Today Home Instead has just over 1,200 units in 14 countries, but when he and Lori started the brand, in 1994, non-medical care in the home was “non-existent. In fact, it was so little understood” that every institution he entered to pitch his service would think it was all about skilled nursing care. “Out of frustration I would go in and say, ‘I’m Paul Hogan, I have a non-medical service. We do companionship and light housekeeping and meal preparation and medication reminders and so on.’ And then they would invite me to sit down,” and they quickly learned, “no, we can supplement each other,” vs. being a competitor. He believes Home Instead is the first homecare franchise.

Hogan spent 10 years in the Merry Maids system, on the franchisor side, which he said helped him immensely in his ability to build a franchise system.
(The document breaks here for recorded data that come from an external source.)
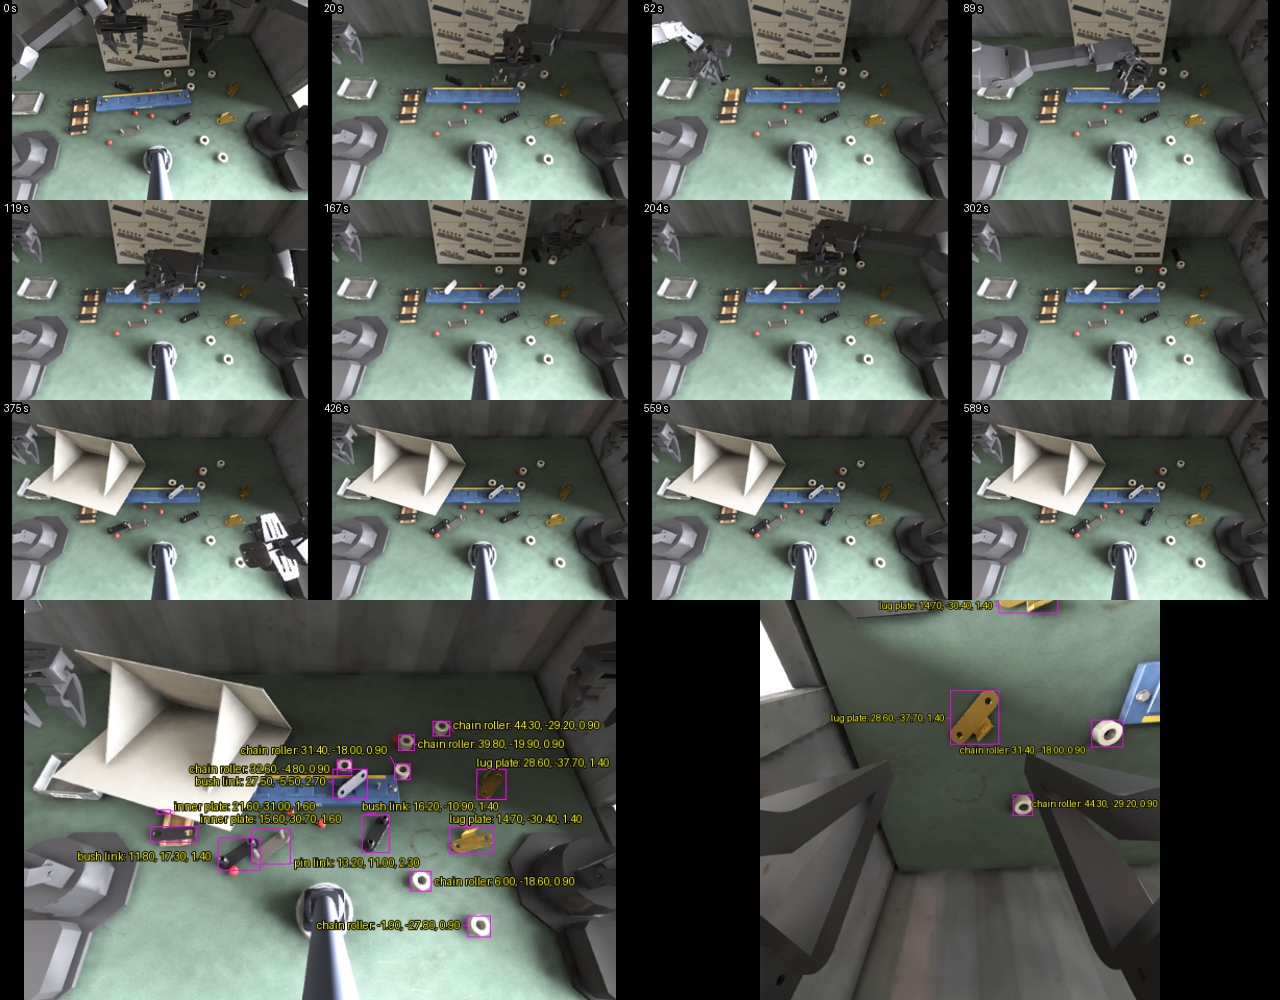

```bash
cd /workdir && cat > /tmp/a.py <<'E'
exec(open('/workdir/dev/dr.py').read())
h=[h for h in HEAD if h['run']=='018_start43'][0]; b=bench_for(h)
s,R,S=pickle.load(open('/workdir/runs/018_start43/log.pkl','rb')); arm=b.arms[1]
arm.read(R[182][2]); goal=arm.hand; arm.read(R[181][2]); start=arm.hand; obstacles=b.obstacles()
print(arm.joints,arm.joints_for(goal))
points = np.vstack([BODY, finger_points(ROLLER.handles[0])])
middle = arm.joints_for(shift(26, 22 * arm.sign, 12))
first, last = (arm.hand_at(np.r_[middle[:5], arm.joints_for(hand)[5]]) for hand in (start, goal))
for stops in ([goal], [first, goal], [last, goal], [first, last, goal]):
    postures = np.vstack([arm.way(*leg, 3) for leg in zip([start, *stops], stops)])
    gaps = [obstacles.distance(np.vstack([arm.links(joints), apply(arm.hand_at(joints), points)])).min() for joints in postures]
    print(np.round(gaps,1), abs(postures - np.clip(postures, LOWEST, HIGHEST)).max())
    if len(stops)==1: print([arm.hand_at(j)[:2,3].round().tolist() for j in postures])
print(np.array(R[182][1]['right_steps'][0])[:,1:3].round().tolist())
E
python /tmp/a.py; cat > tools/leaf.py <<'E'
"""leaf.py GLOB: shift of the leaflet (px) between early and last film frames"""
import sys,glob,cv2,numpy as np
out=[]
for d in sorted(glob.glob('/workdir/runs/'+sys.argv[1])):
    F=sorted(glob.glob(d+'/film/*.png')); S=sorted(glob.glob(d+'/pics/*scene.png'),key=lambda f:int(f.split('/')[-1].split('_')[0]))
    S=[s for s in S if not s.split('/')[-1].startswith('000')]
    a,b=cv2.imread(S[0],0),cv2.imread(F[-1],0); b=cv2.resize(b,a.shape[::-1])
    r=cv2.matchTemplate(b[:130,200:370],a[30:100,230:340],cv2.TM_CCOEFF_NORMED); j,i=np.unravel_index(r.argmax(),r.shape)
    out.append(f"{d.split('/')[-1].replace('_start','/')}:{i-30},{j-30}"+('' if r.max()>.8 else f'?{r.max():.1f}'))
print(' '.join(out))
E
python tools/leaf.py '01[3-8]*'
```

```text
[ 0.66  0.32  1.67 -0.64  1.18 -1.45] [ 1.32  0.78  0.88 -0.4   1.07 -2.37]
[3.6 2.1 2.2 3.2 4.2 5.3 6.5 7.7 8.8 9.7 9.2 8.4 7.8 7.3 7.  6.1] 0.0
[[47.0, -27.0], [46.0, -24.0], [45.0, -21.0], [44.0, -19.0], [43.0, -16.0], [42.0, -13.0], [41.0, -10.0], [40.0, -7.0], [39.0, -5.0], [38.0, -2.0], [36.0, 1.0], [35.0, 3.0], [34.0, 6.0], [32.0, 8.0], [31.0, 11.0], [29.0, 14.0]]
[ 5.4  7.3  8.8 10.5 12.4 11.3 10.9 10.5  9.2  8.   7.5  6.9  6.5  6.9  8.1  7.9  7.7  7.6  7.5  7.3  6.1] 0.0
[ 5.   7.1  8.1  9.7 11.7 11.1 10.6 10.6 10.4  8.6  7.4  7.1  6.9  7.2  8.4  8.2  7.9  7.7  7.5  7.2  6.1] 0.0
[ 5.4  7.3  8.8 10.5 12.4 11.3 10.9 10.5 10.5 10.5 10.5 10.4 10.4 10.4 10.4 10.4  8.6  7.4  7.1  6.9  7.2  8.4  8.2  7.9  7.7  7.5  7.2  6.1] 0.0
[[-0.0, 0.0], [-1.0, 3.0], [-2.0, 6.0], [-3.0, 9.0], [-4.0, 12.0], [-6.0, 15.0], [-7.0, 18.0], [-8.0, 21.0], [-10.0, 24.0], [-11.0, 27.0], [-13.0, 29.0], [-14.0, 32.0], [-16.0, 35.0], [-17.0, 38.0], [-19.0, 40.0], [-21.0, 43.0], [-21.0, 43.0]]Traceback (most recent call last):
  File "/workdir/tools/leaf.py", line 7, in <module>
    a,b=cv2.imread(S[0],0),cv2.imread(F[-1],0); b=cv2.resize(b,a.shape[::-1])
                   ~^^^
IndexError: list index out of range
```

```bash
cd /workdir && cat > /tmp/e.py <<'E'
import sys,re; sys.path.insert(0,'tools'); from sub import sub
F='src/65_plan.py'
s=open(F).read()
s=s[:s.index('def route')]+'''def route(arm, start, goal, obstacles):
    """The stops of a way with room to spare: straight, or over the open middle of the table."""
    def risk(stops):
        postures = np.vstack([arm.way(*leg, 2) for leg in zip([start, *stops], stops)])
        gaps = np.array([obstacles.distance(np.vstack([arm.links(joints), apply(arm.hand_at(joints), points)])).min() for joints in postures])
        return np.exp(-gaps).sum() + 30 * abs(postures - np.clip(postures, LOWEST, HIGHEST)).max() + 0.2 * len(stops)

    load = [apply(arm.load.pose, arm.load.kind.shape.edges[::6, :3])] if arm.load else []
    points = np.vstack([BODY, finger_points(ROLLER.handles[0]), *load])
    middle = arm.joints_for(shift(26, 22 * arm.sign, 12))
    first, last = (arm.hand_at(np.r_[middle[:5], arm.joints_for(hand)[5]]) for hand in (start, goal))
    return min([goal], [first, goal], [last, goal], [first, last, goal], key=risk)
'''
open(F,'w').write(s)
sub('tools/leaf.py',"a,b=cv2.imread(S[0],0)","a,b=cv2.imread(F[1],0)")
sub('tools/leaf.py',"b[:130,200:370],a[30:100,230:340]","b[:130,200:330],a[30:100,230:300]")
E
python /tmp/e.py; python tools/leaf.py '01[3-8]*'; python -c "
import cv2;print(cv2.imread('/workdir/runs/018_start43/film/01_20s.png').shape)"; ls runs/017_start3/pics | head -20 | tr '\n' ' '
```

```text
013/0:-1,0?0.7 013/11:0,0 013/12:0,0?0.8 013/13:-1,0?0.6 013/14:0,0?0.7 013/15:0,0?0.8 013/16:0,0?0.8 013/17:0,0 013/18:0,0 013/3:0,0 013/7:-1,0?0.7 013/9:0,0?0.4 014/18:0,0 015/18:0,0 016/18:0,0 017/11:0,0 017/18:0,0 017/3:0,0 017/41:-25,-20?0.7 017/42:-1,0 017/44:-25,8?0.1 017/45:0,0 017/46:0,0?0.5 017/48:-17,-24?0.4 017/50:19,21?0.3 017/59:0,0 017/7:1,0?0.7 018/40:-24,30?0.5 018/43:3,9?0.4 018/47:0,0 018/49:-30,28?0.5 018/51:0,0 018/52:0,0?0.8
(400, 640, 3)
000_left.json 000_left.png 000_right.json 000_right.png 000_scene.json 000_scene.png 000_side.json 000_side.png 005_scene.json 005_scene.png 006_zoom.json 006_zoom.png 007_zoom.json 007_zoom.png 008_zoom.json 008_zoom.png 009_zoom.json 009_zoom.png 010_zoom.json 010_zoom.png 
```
A turning point at Home Instead was when they launched a franchisee advisory council around 2003. “Before we were making all the decisions based on informal discussions. We formalized it. The input we got in that formalized way was great for the organization as it grew,” he said.

The biggest turning point, though, was “this COVID, because for over 20 years, we kind of had a headwind,” with many people thinking that elders were better off in a group setting, with activities and companionship and communal meals.

“But now after COVID, it just turned on its head. It’s darn near like 9/11. These images will never leave your mind, of touching hands through the window and all the stories. It validated homecare in spades,” he said.

A fateful Uber ride

Hogan said he and Lori “were very blessed to be at the right time, the right place. We’ve lived sort of a charmed life in terms of all the people we got to meet, and we’re still in relationships with home office owners and their employees, not only here but around the world,” he said. “Sometimes it’s surreal, like gosh, that seemed to go fast…we’re just thankful, really thankful.”

As for that “wrestling” match when he was deciding whether to sell, an Uber ride ultimately helped. “It’s kind of funny. I was in the throes of this. I go downtown to meet up with my wife and daughter, and I jumped in an Uber. There’s a nice gal, she’s about my age, she’s chatting me up. I thought, This gal would be a great caregiver. I asked, Hey, before Uber would you have ever dreamed that you would be a taxi driver? She said, ‘No. I would never be a taxi driver. I just like the way this works.’

“It struck me. This could happen in homecare, where there’s lots of people that love seniors, they like to help them when they can, and we could grow the universe” of caregivers.

And finding caregivers—which the new company will now call “care pros,” an Honor Tech coinage—is the most crucial job of all in homecare.